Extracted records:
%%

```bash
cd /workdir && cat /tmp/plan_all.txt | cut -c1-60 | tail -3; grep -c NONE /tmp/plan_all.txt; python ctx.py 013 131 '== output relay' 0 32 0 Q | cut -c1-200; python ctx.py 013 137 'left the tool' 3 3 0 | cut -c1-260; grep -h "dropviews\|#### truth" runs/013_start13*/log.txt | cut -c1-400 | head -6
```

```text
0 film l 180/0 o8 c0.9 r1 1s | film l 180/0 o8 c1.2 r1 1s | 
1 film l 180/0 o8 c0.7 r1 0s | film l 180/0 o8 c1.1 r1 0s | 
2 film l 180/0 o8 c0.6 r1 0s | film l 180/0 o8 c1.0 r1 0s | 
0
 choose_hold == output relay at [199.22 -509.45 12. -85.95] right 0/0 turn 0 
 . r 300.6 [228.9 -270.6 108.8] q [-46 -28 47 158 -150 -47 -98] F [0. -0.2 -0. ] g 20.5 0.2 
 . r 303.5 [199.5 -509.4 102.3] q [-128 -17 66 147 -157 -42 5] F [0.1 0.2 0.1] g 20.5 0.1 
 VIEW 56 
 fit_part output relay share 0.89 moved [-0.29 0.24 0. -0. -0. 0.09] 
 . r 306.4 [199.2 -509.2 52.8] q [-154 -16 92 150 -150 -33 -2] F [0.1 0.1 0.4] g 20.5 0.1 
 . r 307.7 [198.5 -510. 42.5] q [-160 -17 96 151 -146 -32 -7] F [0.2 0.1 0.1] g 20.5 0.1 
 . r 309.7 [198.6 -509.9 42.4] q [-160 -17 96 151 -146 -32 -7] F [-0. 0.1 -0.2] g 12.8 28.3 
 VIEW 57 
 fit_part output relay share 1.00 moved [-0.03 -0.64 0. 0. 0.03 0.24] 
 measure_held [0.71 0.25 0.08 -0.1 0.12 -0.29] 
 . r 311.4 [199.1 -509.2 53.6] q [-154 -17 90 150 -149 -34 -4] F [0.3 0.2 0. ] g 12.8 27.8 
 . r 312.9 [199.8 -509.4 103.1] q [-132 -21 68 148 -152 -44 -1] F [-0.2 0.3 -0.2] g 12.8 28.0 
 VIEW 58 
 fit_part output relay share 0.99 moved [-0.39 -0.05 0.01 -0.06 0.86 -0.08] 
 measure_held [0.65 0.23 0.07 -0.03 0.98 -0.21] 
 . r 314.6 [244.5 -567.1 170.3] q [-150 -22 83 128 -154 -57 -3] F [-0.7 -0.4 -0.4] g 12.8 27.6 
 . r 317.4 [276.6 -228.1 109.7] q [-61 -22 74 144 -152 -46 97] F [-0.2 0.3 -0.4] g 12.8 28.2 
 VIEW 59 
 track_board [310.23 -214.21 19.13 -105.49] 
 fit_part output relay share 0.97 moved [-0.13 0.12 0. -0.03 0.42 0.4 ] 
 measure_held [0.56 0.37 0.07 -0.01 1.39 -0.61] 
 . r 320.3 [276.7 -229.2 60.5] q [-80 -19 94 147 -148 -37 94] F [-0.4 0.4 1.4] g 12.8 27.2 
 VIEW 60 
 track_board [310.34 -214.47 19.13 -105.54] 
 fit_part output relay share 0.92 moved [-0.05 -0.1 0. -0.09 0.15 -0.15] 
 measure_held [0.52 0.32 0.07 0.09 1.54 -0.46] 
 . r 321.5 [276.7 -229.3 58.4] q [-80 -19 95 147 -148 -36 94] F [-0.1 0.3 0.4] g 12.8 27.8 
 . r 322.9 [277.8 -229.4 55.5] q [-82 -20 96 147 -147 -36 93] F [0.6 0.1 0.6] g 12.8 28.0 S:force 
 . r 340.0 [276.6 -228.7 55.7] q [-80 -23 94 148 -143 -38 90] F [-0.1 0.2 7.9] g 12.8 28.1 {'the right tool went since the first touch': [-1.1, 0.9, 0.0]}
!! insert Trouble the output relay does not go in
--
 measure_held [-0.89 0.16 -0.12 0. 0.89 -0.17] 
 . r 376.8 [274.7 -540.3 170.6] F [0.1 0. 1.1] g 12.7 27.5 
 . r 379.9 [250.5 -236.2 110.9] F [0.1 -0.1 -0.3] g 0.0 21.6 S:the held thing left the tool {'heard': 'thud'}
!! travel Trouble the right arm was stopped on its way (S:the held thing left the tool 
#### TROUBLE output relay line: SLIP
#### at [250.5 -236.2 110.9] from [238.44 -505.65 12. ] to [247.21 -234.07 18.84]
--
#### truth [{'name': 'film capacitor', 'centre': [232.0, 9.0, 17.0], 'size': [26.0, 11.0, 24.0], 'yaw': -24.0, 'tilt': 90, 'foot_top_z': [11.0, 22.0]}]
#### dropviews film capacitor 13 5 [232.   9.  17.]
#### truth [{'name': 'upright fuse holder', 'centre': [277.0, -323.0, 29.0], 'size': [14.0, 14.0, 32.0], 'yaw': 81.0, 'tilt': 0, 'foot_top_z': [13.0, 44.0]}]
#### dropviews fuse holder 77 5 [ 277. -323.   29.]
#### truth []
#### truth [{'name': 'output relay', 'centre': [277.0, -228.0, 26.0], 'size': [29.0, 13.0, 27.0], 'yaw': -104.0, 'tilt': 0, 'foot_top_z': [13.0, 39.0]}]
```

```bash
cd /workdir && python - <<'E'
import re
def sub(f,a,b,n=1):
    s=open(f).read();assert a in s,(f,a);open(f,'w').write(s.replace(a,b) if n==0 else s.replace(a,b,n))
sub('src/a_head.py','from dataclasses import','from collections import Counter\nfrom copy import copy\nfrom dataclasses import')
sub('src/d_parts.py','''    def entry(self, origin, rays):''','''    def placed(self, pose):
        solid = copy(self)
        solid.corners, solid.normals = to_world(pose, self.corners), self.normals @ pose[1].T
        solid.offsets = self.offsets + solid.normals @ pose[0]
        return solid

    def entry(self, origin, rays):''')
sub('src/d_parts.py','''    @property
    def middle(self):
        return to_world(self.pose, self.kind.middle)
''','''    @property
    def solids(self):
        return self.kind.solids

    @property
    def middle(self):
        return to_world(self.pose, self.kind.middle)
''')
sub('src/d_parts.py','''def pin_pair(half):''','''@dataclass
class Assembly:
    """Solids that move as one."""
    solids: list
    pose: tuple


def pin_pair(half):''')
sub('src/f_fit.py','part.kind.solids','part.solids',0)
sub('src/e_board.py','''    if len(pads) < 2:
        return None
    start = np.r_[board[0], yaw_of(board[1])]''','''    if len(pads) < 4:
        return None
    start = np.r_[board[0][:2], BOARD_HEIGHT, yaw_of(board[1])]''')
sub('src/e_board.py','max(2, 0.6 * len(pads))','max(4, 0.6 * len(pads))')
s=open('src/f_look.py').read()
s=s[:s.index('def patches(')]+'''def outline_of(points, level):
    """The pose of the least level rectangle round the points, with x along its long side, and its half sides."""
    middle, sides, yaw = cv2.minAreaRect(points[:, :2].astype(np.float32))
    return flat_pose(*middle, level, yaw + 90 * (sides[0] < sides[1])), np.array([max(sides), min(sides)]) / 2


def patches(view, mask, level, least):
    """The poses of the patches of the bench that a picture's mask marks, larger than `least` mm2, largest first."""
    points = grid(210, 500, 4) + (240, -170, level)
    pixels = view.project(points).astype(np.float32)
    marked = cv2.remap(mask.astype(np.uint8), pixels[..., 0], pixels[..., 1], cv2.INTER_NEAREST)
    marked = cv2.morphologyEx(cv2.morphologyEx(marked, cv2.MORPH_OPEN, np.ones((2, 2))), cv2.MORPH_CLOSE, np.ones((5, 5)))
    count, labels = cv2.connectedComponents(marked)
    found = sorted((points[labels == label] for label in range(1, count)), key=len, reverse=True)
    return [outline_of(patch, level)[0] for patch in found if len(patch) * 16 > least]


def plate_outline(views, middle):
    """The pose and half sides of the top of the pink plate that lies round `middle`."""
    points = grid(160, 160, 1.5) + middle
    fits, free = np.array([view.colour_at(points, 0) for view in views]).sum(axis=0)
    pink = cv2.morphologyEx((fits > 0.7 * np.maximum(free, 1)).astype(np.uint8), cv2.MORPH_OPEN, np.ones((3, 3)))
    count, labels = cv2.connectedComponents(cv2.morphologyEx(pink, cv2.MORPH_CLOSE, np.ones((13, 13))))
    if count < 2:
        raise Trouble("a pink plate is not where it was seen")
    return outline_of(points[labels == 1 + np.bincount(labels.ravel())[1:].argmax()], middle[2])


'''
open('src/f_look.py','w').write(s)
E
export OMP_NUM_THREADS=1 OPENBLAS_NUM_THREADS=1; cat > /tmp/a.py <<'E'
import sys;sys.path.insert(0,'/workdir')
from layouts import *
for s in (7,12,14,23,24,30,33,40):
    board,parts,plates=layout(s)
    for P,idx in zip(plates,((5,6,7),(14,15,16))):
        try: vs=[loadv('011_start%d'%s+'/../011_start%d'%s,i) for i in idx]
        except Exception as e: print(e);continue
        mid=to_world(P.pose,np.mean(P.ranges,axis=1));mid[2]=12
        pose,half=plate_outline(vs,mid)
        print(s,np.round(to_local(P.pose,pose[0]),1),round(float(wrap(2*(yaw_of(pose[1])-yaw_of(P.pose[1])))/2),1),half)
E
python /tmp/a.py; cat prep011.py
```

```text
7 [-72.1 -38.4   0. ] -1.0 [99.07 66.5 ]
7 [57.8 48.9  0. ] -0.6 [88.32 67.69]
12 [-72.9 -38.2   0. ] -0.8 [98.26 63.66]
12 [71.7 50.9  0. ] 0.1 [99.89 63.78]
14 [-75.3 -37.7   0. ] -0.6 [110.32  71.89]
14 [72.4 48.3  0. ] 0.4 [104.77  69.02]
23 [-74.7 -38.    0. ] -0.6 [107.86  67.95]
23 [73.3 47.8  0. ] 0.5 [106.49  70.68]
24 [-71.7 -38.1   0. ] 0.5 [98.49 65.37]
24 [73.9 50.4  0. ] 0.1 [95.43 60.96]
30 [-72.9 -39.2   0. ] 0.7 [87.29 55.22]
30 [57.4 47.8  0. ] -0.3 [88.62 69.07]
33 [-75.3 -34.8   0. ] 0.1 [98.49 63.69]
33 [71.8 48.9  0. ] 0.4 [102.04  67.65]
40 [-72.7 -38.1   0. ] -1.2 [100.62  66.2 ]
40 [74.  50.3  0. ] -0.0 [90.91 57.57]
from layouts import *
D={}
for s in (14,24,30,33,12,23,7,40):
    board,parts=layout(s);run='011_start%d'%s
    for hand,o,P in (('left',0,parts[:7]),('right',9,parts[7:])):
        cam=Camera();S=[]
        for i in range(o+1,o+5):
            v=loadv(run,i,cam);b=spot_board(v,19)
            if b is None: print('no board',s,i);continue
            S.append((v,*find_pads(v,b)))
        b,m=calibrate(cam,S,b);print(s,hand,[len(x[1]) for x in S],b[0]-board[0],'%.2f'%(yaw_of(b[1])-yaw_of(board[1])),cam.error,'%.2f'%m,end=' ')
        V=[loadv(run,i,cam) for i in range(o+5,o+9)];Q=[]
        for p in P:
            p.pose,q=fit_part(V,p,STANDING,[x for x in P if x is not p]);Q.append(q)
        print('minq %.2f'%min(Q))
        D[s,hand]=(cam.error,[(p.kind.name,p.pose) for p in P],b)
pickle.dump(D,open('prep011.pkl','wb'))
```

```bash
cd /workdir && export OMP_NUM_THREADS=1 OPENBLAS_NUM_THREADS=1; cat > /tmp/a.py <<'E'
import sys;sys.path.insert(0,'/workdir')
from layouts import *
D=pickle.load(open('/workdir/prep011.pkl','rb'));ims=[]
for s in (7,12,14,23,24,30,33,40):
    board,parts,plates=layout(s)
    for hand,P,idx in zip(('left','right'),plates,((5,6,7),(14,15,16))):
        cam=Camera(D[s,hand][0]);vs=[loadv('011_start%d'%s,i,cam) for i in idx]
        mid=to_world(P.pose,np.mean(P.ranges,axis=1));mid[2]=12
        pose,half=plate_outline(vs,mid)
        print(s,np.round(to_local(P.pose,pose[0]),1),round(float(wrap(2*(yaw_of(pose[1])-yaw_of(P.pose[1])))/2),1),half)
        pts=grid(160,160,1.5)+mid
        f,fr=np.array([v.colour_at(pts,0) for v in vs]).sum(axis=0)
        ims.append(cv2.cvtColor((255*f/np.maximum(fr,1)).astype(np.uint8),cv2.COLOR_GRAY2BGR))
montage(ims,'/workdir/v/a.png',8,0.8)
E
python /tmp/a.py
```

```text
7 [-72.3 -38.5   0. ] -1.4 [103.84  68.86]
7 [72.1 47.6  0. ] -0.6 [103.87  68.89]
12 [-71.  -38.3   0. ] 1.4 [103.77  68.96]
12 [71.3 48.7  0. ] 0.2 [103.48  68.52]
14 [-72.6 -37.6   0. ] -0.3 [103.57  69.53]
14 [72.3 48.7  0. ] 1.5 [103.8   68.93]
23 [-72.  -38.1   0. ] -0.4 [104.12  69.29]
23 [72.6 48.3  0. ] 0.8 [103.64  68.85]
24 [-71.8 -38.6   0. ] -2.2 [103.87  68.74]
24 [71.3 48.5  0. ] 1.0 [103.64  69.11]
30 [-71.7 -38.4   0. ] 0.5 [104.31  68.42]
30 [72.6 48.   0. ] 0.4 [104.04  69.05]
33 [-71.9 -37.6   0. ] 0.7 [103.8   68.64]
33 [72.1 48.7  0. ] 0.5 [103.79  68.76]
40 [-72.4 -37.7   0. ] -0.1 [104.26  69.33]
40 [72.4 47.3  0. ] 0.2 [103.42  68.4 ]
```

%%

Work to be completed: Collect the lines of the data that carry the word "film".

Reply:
0 film l 180/0 o8 c0.9 r1 1s | film l 180/0 o8 c1.2 r1 1s | 
1 film l 180/0 o8 c0.7 r1 0s | film l 180/0 o8 c1.1 r1 0s | 
2 film l 180/0 o8 c0.6 r1 0s | film l 180/0 o8 c1.0 r1 0s | 
#### truth [{'name': 'film capacitor', 'centre': [232.0, 9.0, 17.0], 'size': [26.0, 11.0, 24.0], 'yaw': -24.0, 'tilt': 90, 'foot_top_z': [11.0, 22.0]}]
#### dropviews film capacitor 13 5 [232.   9.  17.]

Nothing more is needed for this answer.